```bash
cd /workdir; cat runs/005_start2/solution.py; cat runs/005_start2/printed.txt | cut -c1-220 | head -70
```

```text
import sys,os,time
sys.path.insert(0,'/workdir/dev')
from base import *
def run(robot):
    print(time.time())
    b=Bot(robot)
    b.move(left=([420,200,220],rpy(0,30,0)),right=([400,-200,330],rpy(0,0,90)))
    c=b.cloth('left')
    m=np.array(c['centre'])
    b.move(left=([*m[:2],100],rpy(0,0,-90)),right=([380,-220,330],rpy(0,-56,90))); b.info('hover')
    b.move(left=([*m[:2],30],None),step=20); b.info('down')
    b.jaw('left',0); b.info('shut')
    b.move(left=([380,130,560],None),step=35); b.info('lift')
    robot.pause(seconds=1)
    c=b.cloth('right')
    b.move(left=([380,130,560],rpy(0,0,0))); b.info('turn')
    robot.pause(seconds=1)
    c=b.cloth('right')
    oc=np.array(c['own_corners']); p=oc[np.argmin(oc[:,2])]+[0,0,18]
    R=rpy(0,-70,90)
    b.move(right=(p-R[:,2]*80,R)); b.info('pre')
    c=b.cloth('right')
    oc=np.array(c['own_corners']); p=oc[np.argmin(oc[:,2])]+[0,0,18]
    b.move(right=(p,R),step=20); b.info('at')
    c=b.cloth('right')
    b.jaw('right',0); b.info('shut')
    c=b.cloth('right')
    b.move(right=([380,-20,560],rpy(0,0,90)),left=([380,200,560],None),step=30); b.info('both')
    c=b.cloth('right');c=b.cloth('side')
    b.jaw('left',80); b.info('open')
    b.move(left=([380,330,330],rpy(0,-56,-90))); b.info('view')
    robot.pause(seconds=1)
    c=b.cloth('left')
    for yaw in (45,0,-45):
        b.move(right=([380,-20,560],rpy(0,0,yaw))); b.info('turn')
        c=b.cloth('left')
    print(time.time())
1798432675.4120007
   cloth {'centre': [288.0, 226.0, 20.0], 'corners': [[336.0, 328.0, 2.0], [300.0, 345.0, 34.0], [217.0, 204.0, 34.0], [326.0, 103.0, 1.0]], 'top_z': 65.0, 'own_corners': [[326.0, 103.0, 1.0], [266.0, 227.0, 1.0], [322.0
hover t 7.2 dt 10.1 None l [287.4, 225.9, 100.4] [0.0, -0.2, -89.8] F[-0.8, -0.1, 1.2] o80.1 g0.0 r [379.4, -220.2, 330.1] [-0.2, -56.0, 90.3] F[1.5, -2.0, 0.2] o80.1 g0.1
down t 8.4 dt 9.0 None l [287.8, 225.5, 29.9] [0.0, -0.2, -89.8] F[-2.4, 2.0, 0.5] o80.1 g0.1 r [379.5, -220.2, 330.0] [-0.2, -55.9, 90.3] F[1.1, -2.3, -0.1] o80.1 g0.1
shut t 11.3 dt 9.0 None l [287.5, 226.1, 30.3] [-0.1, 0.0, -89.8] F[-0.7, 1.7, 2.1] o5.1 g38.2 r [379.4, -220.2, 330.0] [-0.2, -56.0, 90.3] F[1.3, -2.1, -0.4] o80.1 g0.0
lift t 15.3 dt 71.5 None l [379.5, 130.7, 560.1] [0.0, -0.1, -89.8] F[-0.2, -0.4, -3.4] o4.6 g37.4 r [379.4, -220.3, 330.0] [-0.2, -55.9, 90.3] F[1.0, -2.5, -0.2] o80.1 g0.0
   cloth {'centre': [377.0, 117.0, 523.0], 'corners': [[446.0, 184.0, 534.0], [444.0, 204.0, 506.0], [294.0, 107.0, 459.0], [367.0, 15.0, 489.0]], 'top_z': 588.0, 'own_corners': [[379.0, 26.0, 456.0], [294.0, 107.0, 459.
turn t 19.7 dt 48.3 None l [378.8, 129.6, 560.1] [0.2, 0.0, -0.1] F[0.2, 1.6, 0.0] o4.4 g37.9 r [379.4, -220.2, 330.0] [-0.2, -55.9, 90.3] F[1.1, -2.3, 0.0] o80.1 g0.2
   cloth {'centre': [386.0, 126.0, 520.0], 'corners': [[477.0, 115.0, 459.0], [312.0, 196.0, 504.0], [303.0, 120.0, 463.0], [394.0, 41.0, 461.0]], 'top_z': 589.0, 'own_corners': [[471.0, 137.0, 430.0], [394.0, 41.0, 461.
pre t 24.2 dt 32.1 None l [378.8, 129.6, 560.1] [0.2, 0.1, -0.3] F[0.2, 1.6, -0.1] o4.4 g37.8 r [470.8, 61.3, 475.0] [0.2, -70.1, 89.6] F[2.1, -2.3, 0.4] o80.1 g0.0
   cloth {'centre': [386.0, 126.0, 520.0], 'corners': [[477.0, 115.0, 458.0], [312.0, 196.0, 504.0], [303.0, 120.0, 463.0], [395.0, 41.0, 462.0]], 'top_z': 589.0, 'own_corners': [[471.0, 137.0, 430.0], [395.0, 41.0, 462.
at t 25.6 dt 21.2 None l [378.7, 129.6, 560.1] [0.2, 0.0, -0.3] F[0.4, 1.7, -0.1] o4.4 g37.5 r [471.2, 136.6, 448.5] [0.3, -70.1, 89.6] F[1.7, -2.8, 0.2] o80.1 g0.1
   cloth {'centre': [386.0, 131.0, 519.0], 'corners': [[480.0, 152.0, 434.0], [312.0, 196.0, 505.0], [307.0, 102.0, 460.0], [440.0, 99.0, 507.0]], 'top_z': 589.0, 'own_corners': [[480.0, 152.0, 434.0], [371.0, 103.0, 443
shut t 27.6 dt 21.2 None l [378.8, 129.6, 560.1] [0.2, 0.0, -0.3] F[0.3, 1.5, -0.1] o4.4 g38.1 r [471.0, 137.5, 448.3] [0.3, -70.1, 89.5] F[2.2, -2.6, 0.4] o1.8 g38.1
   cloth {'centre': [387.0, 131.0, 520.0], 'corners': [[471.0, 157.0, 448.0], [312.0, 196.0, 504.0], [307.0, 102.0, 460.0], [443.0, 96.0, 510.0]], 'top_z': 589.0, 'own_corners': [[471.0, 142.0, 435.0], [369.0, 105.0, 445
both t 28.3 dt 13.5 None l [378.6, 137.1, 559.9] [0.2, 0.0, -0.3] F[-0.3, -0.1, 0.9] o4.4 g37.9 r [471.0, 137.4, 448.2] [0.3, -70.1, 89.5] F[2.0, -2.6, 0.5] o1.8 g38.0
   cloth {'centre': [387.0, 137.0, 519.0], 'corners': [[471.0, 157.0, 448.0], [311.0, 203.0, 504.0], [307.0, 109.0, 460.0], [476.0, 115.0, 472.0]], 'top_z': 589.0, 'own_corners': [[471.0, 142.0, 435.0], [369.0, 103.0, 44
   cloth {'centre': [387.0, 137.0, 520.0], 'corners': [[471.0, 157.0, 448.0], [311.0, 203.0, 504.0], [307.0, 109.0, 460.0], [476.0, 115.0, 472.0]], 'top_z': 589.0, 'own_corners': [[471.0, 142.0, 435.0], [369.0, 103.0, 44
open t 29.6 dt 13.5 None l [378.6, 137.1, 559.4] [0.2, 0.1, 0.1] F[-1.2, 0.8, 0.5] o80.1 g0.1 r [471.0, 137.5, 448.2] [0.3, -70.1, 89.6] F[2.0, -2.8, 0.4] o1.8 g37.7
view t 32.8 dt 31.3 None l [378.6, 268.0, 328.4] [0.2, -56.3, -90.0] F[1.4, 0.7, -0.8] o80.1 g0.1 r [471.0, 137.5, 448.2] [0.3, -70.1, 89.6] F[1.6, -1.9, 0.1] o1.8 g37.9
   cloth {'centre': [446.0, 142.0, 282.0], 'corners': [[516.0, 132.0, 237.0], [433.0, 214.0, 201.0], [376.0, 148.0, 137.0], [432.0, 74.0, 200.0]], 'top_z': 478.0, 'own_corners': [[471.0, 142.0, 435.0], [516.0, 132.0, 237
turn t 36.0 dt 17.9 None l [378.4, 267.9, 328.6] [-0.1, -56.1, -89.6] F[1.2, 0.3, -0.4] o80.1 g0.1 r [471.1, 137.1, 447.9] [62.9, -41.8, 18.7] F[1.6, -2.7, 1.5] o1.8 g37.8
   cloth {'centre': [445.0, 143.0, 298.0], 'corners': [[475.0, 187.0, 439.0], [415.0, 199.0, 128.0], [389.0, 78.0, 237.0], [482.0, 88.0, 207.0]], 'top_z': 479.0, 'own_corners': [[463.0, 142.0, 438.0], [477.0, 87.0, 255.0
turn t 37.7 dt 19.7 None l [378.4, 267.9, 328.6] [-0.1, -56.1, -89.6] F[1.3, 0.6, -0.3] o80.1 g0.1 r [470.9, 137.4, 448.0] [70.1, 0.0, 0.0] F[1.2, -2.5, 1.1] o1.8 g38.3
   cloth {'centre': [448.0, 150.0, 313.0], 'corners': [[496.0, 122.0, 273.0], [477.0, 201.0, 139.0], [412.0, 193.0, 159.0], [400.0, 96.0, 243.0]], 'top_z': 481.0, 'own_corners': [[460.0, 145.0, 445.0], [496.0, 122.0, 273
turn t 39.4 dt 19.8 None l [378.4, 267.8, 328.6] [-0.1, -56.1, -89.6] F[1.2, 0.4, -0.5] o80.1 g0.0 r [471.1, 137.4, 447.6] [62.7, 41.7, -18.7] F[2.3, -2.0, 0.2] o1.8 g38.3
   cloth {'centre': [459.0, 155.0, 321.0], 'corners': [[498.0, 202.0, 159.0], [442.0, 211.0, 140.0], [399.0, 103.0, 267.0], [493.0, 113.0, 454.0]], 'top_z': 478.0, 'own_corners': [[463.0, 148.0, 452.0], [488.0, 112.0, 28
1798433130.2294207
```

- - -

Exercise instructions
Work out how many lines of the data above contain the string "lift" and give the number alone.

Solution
2